‘What?’ Dr Graves paused in his labours about the rib cage. Sweat dripped from his brow. ‘Oh!’ he said. ‘Yes, bloodroot it is.’ He gestured at Dr Bain’s severed head with the end of his bloody knife. ‘There. You see? The tongue.’ He bent to his task once more. ‘The stuff is in the oesophagus too.’
‘May I look?’
‘By all means.’ I heard the sound of ribs splintering, and he stood back from the corpse. He wiped his forehead with the back of his hand and beckoned the students. ‘In fact, you may all come closer.’
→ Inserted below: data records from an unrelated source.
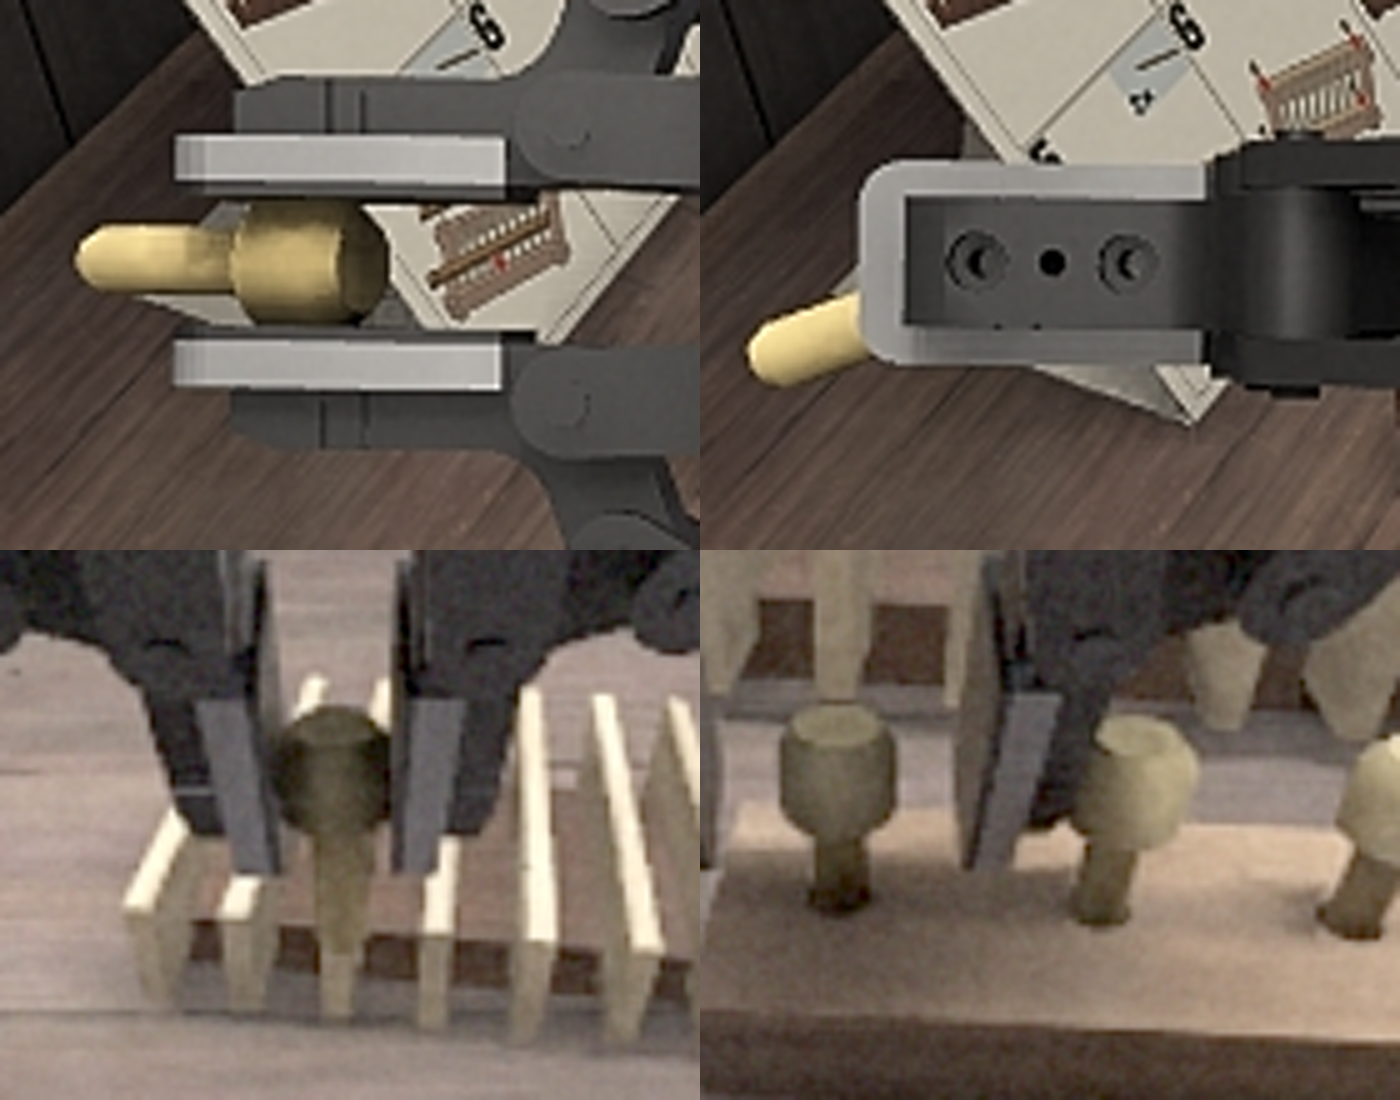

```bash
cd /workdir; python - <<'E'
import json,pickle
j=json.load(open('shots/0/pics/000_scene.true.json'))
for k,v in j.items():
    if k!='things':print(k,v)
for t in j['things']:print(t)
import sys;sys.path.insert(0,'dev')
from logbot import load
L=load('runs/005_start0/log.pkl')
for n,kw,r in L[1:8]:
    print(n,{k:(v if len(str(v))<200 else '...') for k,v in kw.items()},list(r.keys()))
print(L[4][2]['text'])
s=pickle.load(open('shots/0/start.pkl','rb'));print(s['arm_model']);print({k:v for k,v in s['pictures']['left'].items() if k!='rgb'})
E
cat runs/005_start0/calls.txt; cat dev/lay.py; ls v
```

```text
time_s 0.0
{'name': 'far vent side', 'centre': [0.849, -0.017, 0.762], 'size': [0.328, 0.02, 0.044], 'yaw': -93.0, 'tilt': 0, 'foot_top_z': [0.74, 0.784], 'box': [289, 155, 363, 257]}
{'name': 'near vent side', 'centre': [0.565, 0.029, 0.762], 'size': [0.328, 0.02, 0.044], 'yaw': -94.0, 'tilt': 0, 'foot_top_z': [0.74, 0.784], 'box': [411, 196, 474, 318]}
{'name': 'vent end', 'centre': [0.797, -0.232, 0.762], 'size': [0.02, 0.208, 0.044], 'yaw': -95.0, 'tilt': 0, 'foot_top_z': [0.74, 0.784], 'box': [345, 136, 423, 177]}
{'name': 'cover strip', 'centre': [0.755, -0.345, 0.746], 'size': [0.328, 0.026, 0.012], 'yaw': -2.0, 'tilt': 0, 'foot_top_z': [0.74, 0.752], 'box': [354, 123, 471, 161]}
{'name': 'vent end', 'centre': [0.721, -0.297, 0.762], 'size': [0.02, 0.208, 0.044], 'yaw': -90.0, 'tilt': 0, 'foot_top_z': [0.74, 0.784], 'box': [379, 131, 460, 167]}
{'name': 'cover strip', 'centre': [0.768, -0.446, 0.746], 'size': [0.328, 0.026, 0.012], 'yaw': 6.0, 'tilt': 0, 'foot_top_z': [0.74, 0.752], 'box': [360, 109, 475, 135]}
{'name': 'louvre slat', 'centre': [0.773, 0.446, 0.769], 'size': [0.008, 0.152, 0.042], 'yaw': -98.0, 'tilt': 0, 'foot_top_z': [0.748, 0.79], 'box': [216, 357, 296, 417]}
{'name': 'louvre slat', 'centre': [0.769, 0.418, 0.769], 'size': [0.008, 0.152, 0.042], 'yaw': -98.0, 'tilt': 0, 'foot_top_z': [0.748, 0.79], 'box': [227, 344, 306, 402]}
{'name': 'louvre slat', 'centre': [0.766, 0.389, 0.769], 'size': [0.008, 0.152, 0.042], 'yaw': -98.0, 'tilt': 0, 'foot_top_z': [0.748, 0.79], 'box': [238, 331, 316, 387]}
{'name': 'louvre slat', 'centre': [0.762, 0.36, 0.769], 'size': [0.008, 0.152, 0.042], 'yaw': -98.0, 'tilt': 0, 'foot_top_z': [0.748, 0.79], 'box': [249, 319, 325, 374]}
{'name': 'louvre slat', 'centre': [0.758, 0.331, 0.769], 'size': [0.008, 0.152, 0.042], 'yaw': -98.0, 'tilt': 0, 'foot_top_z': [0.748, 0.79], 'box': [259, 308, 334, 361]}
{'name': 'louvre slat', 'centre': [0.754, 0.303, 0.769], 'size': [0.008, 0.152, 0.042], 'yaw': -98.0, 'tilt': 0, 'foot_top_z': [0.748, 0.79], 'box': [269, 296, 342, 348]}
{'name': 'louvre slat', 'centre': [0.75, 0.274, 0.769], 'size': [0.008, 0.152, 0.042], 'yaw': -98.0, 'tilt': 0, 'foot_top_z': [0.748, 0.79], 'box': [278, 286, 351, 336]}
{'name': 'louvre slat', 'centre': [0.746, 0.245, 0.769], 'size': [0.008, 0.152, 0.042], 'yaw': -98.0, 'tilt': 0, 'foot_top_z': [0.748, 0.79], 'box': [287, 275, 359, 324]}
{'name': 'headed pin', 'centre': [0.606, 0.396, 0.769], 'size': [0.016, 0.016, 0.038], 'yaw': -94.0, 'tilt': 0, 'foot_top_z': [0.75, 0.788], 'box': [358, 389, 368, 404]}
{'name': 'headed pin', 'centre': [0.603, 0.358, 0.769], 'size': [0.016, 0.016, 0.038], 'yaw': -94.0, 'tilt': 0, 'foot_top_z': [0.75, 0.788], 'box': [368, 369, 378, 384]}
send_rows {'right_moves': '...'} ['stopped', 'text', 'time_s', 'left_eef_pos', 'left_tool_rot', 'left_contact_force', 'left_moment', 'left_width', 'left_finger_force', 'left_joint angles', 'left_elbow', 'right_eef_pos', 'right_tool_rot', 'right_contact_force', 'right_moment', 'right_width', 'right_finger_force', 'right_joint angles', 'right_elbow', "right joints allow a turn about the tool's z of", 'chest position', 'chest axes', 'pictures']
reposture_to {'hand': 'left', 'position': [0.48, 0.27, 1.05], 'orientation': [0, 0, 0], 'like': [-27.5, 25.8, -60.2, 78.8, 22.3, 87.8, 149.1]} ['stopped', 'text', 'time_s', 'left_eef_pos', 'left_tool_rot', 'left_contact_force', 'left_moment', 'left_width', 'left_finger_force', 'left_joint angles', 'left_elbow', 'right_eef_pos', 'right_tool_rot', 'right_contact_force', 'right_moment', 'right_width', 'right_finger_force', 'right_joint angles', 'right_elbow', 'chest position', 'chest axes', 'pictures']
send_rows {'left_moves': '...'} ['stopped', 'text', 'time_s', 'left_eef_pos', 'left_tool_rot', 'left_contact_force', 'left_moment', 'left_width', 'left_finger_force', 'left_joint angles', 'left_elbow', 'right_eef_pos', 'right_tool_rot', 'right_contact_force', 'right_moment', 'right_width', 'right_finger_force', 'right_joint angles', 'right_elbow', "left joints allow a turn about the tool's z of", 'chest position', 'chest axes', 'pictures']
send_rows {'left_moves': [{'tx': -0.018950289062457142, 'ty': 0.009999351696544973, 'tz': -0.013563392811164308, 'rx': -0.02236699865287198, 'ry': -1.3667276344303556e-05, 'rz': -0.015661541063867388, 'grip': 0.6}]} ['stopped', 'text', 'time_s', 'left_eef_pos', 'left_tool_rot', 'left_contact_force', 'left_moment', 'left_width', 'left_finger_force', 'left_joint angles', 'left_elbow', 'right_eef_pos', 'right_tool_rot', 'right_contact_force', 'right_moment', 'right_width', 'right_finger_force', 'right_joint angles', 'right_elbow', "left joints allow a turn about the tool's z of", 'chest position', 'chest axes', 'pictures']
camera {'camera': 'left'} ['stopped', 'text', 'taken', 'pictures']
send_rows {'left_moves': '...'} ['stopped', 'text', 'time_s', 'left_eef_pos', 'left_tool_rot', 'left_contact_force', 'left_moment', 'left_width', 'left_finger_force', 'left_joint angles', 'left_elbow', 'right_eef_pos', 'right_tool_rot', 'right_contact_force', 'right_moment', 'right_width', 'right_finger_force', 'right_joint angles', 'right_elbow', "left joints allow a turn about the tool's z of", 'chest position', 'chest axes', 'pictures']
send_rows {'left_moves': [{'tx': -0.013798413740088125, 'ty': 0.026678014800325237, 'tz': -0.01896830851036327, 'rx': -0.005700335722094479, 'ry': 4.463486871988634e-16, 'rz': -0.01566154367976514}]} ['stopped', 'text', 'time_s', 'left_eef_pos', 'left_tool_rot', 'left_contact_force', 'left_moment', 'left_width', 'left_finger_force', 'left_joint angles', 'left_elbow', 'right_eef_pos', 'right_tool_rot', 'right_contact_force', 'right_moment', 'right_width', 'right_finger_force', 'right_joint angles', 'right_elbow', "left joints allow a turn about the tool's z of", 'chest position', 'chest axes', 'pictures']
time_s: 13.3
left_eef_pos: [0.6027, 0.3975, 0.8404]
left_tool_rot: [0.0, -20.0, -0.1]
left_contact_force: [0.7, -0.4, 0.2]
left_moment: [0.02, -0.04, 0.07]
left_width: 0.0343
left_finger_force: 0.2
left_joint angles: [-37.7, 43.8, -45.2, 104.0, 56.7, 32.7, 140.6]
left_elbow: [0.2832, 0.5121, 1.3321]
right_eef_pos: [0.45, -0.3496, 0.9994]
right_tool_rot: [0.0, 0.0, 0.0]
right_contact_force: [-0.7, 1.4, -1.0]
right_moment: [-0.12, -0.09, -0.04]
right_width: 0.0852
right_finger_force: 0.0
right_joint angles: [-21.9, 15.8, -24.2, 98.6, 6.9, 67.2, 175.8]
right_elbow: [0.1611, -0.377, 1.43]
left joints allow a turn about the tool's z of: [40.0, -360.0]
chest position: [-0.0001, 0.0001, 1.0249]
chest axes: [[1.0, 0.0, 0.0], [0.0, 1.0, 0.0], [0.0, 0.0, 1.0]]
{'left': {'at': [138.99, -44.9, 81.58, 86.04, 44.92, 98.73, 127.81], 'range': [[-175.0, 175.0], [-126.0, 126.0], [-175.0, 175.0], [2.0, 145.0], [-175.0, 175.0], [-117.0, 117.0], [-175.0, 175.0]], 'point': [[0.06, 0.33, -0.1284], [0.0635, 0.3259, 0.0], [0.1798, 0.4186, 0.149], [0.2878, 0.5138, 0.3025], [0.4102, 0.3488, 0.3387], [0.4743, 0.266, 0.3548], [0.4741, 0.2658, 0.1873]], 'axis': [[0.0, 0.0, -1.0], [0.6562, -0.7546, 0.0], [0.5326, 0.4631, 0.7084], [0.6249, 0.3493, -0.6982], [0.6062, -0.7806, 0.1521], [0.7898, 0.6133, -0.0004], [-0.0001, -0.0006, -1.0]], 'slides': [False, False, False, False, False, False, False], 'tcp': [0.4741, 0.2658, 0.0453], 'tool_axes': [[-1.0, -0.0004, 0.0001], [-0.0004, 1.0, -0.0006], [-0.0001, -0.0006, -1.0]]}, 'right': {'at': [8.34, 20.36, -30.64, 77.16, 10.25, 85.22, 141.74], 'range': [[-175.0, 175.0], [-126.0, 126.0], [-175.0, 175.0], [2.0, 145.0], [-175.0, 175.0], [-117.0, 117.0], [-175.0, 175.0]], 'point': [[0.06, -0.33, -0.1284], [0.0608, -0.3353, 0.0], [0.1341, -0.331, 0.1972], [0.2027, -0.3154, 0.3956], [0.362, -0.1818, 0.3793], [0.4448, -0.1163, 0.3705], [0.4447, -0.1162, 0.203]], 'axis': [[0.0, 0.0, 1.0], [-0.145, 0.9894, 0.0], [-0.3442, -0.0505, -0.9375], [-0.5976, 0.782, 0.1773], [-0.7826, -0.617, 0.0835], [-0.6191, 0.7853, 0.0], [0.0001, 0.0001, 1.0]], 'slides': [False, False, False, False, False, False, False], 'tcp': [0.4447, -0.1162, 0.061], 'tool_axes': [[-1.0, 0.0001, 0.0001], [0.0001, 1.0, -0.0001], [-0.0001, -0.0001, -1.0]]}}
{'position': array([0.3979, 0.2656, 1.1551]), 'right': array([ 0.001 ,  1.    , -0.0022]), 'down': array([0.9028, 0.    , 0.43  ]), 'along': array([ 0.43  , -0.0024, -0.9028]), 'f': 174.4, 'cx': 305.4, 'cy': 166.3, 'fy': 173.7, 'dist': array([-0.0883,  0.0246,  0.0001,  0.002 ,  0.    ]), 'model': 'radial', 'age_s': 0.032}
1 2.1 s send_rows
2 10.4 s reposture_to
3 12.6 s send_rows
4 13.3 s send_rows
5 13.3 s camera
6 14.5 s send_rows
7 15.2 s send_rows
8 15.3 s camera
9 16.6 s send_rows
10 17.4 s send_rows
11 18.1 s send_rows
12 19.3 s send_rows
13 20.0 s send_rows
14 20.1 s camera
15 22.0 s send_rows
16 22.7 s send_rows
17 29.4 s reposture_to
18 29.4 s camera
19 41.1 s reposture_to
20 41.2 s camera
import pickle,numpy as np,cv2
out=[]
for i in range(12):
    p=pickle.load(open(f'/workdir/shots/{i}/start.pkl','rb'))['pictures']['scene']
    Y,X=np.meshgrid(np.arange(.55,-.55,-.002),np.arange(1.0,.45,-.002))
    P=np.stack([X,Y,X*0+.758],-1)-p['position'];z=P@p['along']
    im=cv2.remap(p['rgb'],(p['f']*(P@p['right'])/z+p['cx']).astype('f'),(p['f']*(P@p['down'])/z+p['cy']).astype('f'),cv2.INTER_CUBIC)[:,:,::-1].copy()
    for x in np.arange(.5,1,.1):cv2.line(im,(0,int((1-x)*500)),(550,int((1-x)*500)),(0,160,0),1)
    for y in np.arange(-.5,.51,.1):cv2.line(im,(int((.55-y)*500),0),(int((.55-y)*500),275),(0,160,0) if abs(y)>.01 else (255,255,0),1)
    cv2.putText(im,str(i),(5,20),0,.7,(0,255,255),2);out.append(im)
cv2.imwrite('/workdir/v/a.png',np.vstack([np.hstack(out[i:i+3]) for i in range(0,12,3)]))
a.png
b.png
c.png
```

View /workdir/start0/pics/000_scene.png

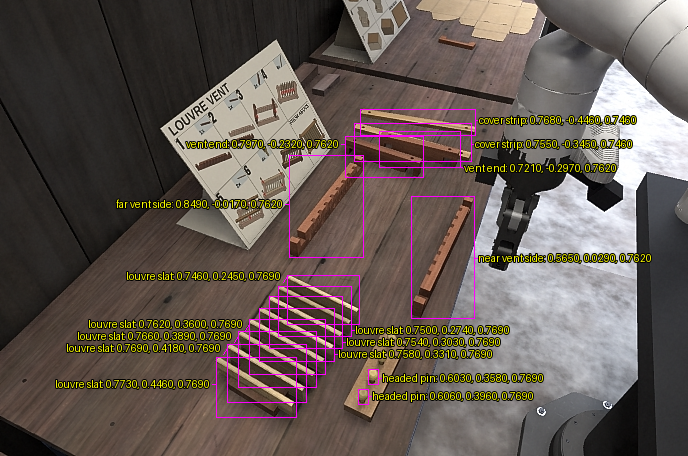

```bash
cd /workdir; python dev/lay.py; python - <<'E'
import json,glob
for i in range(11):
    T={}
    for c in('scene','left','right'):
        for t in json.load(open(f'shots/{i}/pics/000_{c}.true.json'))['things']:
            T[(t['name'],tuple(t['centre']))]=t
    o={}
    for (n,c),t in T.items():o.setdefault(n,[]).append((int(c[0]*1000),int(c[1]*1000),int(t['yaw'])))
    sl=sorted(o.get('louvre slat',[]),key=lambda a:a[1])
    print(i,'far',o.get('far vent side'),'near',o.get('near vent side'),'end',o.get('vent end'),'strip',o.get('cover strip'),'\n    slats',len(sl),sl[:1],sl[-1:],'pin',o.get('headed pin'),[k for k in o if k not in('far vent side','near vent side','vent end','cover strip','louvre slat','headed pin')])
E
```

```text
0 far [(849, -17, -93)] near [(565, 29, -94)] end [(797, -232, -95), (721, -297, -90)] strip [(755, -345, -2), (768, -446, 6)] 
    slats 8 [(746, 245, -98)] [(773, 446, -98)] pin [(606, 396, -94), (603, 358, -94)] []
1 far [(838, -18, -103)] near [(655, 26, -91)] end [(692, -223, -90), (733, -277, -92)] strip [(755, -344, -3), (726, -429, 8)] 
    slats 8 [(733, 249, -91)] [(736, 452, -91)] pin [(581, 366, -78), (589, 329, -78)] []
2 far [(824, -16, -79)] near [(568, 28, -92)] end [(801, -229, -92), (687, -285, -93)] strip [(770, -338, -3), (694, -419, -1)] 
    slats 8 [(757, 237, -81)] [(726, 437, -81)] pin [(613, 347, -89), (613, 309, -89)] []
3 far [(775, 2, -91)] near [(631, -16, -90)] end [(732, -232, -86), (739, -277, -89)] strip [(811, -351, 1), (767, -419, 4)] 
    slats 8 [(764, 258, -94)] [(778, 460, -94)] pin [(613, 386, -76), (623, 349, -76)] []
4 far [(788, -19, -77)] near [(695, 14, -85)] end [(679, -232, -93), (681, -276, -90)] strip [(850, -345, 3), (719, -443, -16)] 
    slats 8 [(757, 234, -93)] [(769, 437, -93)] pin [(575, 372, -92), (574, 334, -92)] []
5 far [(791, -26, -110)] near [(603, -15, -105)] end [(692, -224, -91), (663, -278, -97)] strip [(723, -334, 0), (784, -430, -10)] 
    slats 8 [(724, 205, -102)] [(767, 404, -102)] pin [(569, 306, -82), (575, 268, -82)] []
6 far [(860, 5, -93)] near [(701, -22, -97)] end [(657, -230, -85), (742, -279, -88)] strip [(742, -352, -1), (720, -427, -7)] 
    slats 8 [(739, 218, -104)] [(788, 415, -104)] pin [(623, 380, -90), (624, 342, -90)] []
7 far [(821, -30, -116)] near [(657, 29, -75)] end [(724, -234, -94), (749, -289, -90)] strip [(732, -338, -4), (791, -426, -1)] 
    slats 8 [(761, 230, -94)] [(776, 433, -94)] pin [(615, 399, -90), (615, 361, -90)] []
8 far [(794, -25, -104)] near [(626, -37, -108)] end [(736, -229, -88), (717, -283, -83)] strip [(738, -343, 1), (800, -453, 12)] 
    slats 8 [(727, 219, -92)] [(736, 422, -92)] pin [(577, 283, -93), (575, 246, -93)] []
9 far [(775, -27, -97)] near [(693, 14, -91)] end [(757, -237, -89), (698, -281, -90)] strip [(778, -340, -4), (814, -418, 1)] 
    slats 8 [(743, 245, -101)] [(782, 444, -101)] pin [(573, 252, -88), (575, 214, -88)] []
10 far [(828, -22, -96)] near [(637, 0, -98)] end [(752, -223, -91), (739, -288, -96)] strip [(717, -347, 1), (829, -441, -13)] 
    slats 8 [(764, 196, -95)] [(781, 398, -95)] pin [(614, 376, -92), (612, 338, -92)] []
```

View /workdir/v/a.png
One by one, Dr Graves asked the students to step forward so that they might peer into Dr Bain and admire the arrangement of his internal organs: the liver, heart, kidneys and spleen, the delicate bags of the lungs, the smooth slippery yards of intestines. Then, he selected certain individuals to remove those organs. The liver was placed in a bowl; the heart in another. The lungs, blackened with pipe smoke and years of city air, occupied a third. He asked them to touch and feel, to smell and taste. ‘Use every sense,’ he cried. ‘Only then can you truly understand.’ They gathered round to peer at the membranes, ligaments and musculature of the body cavity. Hidden from view for a moment, I slipped from my pocket a bundle of surgical knives Dr Bain had once given me. Removing the smallest and finest of these I set to work.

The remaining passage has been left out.